I come from a middle-class family, in a middle-size city, in the middle of
the country, (Des Moines, Iowa), and started my schooling in the middle of the
last century. To those from similar circumstances who can remember that far back,
no matter where they’re from, my experiences will not be unusual, but to
younger generations, my account will seem as scenes from another planet.
I well remember kindergarten. World War II still had a couple of years to go, and my
mother was doing her bit by working as an inspector at the Ordinance plant,
which before the war had been engaged in making John Deere farm machinery and now
produced cartridges. She’d chosen the
graveyard shift so she could be home and rested when her children returned from
school in the afternoon.
The problem came in the
morning when my father left for the office and my brother and sister took
off for high school. I would then trot
over to the neighbors’ house where kindly Mrs. Grigsby would feed me breakfast
until my mother arrived. Those
breakfasts, almost all of them deliciously fried, were unlike any I’d ever
gotten from my plain-cooking mother’s hand, which were invariably lumpy cream
of wheat or the much hated oatmeal, a piece of toast, and sometimes a boiled egg. My favorite at Mrs. Grigsby’s was fried
sliced mush with syrup. She also had a
concoction she called "winchels" which others may know as “toad in a hole.” This featured an egg inserted in a
slice of bread and the whole thing fried in butter. How horrified my mother would have been at
all that grease!
The walk to school was
about six blocks along U.S. 69, the main route between Kansas City and
Minneapolis, and then a left turn to go another three blocks to the
school. I would meet up with a friend
around the corner from my house, who was at her grandmother’s in the morning
since her mother, too, did war work. It
didn’t seem to matter to anyone what the season was or what weather we had to
trudge through, and in fact, I can’t remember us ever being driven to that
school, not a unique situation then.
The first day of
kindergarten, my mother took me into the classroom and then left. I was early.

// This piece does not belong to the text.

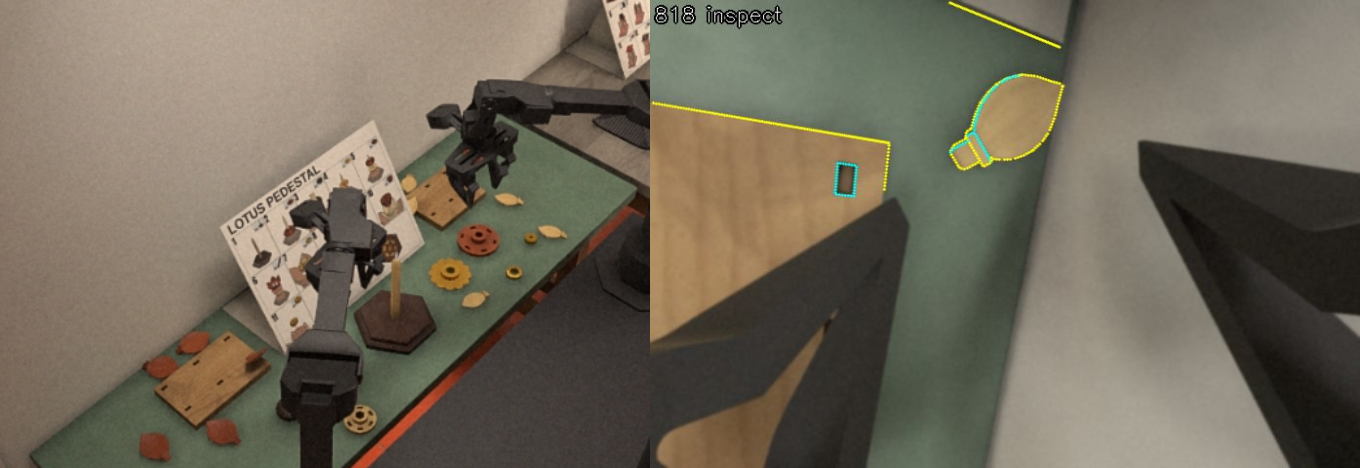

No teacher was in the room to greet us few children who had arrived, so
I began to explore. I noticed a very
large blackboard at the front of the room, which seemed to call for something
on its pristine surface. I took out a
pencil from my pencil box and went to the board where I wrote in cursive,
“Jeanne Ann.” I was proud of the fact I
could write many words as well as my name in long hand, taught to me by my siblings.
The teacher’s reaction
when she saw my handiwork was not one of equal delight. She found the culprit easily and spanked me
soundly, telling me blackboards were for chalk, not pencils. I believe I may have scratched the board a
little, for a faint outline of my name persisted throughout the following
school year and might have been a permanent feature until the board was
scrapped. Anyway, the spanking didn’t
scar my little psyche or ruin my school days, for I always had success and good
times until the day I graduated from high school.
I'm on some steps at my uncle's farm, not my house. |
After Mother had checked
me over, I was sent on my way to my old school, now more than a mile away with
me walking that same busy highway. At
one point, my girlfriend’s grandmother would be waiting for me and help me
cross over, so I could walk with Linda to the intersection and then cross back
under the supervision of a crossing guard.
How many children today would be allowed such a walk? As I earlier said, this really was a
different world, certainly safer, although indulging children, clearly, was not
the order of the day. This attitude and
ambiance would last for another fifteen or so years until illegal drugs and
wanderers along the highways would be instrumental in changing our country’s
mores and values, and psychologists would get into the business of raising
children. Was it a better time? We'll have to judge that for ourselves from the evidence.